Otizm Spektrum Bozukluğu açısından değerlendirme yapılıp, erken tanı ve doğru bir yöntem ile yoğun eğitim alan otizmli çocukların yaklaşık yüzde ellisinde belirtilerin kontrol altına alınabildiği ve ilerleme kaydedilebildiği bilinmektedir.
OSB’de bir laboratuvar yöntemi ya da özel bir testten ziyade çocuklarda gözlemlenen davranışsal özelliklere göre tanı koyulmaktadır. Multidisipliner bir ekip ile işitme kaybı, iletişim bozuklukları, zeka geriliği, kaygı bozukluğu, nöbet ve hatta travma sonrası stres bozukluğu gibi tanı dışı durumlar değerlendirilmelidir.
Tanıda en önemli kriterlerden biri, deneyimli bir uzman tarafından psikiyatrik bir inceleme yapılmasıdır. Değerlendirme sırasında ayrıntılı gelişimsel öykünün alınması, doğal ortamda gözlem, video görüntüleri ve ileri tıbbi değerlendirmelerin yapılması ve böylece OSB’nin erken tanılanması önemlidir.
Ülkemizde otizm tanısı Diagnostic and Statistical Manual of Mental Disorders (DSM) 5 tanı ölçütleri dikkate alınarak çocuk ruh hastalıkları uzmanları ve çocuk nörologları tarafından konabilir.
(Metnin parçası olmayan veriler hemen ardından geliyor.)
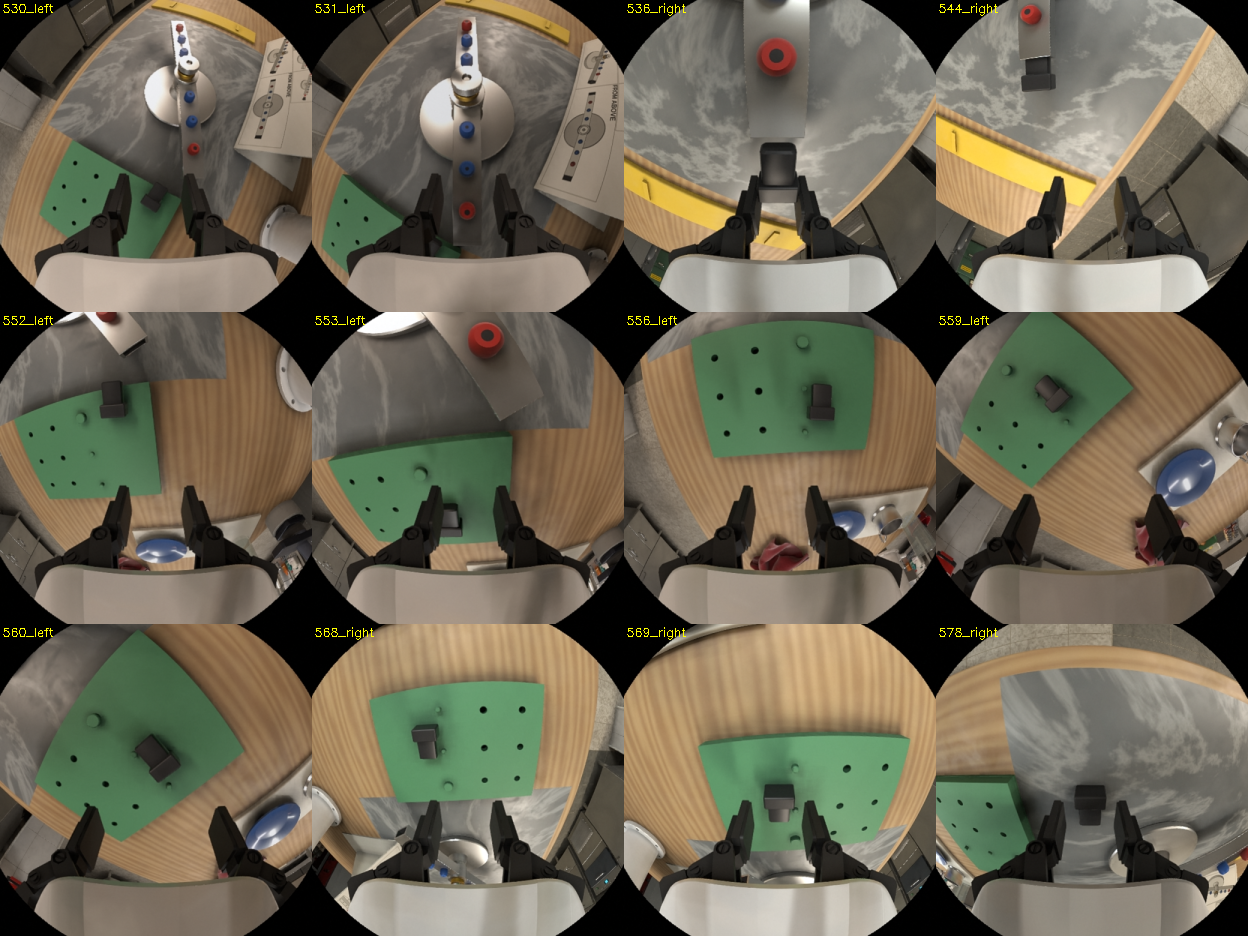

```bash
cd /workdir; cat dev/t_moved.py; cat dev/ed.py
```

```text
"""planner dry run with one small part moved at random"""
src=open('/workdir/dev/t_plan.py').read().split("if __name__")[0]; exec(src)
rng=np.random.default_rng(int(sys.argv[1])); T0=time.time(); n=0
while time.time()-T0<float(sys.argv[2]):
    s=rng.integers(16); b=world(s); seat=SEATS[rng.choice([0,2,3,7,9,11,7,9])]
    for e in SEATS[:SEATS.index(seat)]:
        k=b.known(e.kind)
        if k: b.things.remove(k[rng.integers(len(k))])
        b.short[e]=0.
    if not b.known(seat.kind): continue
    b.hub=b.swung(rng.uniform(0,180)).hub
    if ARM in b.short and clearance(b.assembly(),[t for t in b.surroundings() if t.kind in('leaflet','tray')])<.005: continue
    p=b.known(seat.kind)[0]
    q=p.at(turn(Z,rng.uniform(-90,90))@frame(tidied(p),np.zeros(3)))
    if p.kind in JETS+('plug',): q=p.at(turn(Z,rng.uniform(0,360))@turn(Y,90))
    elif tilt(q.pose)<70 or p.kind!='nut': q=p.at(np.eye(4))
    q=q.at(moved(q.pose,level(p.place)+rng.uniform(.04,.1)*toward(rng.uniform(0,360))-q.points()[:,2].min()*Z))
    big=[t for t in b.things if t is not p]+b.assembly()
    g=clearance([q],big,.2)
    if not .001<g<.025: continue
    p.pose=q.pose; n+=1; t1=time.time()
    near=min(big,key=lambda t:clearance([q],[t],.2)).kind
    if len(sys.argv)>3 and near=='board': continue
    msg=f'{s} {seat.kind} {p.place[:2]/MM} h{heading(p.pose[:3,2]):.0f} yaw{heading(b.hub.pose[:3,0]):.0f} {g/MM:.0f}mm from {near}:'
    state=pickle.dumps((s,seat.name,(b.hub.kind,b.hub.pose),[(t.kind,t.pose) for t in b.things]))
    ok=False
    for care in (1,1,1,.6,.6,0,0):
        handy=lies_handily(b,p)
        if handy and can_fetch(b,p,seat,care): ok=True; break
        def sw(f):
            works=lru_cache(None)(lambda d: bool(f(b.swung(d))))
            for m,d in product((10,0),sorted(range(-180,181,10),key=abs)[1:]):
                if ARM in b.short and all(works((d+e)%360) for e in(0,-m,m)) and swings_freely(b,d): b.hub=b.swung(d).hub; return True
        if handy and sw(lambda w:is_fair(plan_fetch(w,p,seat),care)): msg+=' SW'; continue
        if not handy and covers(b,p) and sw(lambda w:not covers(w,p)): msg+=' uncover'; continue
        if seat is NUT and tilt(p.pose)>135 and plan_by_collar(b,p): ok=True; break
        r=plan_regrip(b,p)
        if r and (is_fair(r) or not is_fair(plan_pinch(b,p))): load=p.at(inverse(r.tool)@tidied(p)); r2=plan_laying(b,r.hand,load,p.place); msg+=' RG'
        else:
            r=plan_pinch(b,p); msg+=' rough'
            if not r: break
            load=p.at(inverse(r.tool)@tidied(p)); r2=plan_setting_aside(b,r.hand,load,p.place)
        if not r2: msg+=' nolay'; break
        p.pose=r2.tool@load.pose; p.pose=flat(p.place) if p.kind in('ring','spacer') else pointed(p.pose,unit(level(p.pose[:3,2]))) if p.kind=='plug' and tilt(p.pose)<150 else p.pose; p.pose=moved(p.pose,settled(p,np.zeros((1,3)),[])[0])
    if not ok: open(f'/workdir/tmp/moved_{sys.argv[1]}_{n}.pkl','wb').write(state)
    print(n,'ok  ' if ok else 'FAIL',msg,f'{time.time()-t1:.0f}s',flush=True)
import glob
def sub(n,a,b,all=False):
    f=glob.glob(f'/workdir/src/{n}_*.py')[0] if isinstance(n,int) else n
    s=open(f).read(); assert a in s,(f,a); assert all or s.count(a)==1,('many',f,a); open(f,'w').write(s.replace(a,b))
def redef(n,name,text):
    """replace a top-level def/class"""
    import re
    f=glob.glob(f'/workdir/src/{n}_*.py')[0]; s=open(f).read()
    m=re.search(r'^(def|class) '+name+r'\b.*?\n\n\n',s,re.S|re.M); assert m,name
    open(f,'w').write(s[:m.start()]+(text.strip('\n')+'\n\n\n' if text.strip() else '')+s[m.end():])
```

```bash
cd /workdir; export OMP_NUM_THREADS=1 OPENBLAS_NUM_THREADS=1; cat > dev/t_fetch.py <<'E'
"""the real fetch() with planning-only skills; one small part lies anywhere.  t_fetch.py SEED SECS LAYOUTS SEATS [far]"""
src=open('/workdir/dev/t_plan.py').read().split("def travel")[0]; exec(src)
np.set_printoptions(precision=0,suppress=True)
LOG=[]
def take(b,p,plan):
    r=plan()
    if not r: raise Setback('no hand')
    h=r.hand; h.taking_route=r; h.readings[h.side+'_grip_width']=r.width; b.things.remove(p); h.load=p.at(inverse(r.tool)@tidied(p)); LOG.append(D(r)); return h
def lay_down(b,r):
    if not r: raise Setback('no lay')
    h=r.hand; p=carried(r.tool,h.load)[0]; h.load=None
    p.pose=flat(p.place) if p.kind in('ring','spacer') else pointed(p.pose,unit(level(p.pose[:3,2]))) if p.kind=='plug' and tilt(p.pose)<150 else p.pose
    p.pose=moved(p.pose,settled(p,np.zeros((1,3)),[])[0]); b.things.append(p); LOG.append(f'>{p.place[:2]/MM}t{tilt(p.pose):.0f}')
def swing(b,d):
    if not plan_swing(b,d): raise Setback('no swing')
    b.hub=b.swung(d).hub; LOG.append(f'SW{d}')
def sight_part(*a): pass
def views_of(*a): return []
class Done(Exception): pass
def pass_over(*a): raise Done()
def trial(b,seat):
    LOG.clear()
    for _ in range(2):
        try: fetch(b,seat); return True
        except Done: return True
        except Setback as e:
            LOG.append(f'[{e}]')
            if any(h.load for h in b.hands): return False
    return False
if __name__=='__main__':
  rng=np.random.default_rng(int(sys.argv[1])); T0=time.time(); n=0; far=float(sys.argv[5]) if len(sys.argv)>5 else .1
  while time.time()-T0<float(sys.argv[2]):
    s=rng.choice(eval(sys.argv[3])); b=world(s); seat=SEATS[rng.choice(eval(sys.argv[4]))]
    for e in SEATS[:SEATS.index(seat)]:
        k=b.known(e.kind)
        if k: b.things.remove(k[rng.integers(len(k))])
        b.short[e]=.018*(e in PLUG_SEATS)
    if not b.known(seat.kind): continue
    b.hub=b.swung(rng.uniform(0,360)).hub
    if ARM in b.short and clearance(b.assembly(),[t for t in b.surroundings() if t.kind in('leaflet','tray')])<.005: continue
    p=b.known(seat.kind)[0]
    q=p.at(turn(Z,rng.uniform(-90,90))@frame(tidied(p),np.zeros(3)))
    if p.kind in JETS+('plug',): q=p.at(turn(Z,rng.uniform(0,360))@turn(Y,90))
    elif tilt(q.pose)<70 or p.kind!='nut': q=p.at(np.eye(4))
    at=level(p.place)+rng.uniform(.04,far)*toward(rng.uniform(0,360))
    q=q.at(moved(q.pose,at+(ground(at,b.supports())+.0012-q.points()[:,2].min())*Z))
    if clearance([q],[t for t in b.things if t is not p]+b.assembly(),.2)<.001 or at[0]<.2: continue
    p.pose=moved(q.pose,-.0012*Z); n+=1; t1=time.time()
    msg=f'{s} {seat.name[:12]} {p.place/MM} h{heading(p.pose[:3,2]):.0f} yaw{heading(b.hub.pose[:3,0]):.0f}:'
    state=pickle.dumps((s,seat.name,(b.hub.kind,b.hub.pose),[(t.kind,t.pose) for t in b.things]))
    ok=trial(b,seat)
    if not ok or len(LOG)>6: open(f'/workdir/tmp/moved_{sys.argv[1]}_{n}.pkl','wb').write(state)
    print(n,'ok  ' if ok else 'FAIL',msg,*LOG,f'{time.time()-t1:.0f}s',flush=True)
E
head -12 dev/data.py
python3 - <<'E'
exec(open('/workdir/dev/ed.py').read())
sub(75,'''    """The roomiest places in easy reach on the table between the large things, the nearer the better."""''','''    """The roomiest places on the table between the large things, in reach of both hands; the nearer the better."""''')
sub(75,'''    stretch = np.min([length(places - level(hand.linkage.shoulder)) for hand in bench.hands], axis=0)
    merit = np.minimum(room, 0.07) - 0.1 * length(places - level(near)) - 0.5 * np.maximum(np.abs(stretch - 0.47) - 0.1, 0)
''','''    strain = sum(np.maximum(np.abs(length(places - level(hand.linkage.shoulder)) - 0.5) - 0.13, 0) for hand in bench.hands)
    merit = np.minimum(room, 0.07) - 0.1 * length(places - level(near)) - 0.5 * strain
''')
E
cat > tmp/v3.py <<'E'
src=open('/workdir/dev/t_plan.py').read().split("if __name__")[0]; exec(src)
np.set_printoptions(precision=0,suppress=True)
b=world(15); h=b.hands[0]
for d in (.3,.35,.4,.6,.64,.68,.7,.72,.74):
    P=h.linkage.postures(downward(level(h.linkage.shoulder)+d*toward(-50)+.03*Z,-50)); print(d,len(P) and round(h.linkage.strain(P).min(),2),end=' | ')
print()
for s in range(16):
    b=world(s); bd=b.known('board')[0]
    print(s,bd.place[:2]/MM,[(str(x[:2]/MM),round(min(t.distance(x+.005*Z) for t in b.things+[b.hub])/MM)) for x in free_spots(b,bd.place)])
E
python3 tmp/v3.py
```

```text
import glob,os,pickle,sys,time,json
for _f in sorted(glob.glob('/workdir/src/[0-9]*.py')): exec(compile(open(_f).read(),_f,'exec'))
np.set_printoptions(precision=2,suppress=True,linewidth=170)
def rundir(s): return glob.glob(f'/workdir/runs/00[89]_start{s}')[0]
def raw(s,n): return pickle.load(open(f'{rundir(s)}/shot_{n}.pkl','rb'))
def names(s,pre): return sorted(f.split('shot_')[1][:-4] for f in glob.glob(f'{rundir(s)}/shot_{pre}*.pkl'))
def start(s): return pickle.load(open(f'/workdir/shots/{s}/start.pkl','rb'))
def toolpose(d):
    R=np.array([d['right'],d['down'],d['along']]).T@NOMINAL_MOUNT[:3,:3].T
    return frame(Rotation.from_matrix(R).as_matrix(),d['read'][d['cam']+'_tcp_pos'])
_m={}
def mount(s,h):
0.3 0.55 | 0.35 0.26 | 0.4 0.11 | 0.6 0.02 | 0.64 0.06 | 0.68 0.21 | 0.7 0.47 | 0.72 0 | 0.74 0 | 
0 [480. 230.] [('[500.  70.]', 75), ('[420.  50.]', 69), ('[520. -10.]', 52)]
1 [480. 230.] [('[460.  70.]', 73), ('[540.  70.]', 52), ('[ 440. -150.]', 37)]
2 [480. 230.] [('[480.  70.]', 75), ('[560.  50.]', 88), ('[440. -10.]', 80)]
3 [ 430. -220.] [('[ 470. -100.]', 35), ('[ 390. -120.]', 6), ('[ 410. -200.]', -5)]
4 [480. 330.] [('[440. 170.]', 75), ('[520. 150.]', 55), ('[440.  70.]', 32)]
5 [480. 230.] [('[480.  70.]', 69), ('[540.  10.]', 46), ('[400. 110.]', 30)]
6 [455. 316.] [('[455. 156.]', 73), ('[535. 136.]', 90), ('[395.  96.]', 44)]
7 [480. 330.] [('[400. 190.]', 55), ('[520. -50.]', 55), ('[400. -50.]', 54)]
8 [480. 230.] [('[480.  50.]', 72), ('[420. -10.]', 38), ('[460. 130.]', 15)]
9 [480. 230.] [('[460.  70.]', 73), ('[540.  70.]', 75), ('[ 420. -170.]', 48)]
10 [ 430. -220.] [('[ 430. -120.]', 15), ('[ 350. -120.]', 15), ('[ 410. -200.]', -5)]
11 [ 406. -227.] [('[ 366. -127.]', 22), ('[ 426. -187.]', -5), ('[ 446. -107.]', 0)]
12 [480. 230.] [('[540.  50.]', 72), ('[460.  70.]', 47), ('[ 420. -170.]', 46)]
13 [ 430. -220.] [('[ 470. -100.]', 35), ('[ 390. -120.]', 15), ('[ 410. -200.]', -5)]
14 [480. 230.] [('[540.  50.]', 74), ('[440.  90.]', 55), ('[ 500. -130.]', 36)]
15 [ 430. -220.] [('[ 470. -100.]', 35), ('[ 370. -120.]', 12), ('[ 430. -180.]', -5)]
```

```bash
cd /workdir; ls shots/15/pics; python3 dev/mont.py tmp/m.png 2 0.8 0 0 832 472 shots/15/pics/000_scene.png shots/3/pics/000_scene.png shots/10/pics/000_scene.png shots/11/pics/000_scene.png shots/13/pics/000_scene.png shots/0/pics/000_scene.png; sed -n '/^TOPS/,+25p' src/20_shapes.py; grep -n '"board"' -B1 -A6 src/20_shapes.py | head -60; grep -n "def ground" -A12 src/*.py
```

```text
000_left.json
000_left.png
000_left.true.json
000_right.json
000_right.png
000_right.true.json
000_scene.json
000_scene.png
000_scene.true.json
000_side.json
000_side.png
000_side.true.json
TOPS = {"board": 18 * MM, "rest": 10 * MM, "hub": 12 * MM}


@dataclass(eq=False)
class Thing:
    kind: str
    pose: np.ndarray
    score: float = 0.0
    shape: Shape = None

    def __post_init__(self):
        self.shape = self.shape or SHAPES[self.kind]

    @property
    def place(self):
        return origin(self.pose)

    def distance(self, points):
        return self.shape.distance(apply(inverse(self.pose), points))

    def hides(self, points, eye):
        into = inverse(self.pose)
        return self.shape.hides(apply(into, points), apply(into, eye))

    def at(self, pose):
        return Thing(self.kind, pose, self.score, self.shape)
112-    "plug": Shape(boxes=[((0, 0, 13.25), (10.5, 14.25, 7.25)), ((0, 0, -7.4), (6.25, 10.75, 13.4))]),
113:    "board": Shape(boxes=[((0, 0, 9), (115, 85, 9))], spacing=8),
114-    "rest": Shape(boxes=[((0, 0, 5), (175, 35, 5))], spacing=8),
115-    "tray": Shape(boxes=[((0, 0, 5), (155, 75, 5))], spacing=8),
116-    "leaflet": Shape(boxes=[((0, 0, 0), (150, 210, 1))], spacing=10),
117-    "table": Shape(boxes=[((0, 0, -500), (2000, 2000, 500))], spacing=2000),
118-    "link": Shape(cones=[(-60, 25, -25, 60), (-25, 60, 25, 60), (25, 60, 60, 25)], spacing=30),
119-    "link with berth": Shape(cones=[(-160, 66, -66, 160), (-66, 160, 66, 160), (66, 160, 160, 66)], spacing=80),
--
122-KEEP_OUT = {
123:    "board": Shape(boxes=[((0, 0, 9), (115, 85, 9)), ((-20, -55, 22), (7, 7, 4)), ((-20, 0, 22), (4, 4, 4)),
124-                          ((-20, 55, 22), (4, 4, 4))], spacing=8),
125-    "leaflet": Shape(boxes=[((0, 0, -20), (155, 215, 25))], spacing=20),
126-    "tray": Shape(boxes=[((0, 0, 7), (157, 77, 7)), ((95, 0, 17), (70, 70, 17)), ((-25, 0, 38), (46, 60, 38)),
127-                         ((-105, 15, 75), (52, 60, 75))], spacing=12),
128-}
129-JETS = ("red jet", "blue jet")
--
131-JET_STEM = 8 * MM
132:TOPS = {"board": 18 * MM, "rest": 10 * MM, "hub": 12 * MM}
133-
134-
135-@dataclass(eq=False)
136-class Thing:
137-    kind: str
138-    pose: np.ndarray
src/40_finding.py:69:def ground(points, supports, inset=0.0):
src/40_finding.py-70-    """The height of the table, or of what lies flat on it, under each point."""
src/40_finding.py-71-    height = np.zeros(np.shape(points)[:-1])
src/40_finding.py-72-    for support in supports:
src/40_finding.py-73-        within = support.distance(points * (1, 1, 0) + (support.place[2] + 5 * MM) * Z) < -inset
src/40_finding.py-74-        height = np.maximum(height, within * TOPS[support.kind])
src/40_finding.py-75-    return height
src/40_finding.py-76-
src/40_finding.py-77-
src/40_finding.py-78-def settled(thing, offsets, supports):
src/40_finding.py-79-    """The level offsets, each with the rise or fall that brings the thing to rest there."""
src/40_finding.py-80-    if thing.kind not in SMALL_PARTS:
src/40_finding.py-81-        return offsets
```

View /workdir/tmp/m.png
İşitme kaybı ve Otizm Spektrum Bozukluğu tanısının birlikte konulduğu vakalar nadir değildir. İşitme engelli bireylerin de, OSB’dekine benzer şekilde dil gelişimlerinde ve sosyal becerilerinde yaşıtlarına göre geri oldukları, bu bireylerde de tekrarlayıcı davranışların görüldüğü belirtilmektedir. Ancak işitme engelli bireyler, iletişimi sürdürebilme ve uygun duygusal yanıtları düzenleyebilme becerilerinin gelişim düzeyleriyle uyumlu olması yönlerinden ayırt edilebilmektedir.
OSB’li çocukların ebeveynleri, çocuklarının konuşmayı iletişim dili olarak kullanamamaları ve konuşma seslerine ilgisizlik göstermeleri nedeniyle sıklıkla işitme kaybından şüphelenir. OSB’li çocukların işitme değerlendirmesinde, davranışsal odyometri testleri ile sıklıkla yanıt alınamaz ve işitmelerinin objektif yöntemlerle değerlendirilmesi gerekir. Bunun için de, İşitsel Uyarılmış Beyin Sapı Cevapları (ABR) ve Transient Uyarılmış Otoakustik Emisyon (TEOAE) testleri kullanılabilir. İşitme kaybı olan çocuklarda otizm tanısı, normal işitmeye sahip çocuklara göre daha geç konabilir.
Özel eğitimde otizm etiyolojisinde kesin bilgiler elde edilemediği gibi tedavisiyle ilgili de kesin bir sonuca ulaşılamamıştır. Her bireyin farklı özellikleri olduğundan tedavide de farklı bakış açılarının yer aldığı metodlar birlikte kullanılabilir. Tedavide ilk olarak bireylerin güçlü ve zayıf yönleri belirlenmeli ve bireyselleştirilmiş eğitim planları uygulanmalıdır.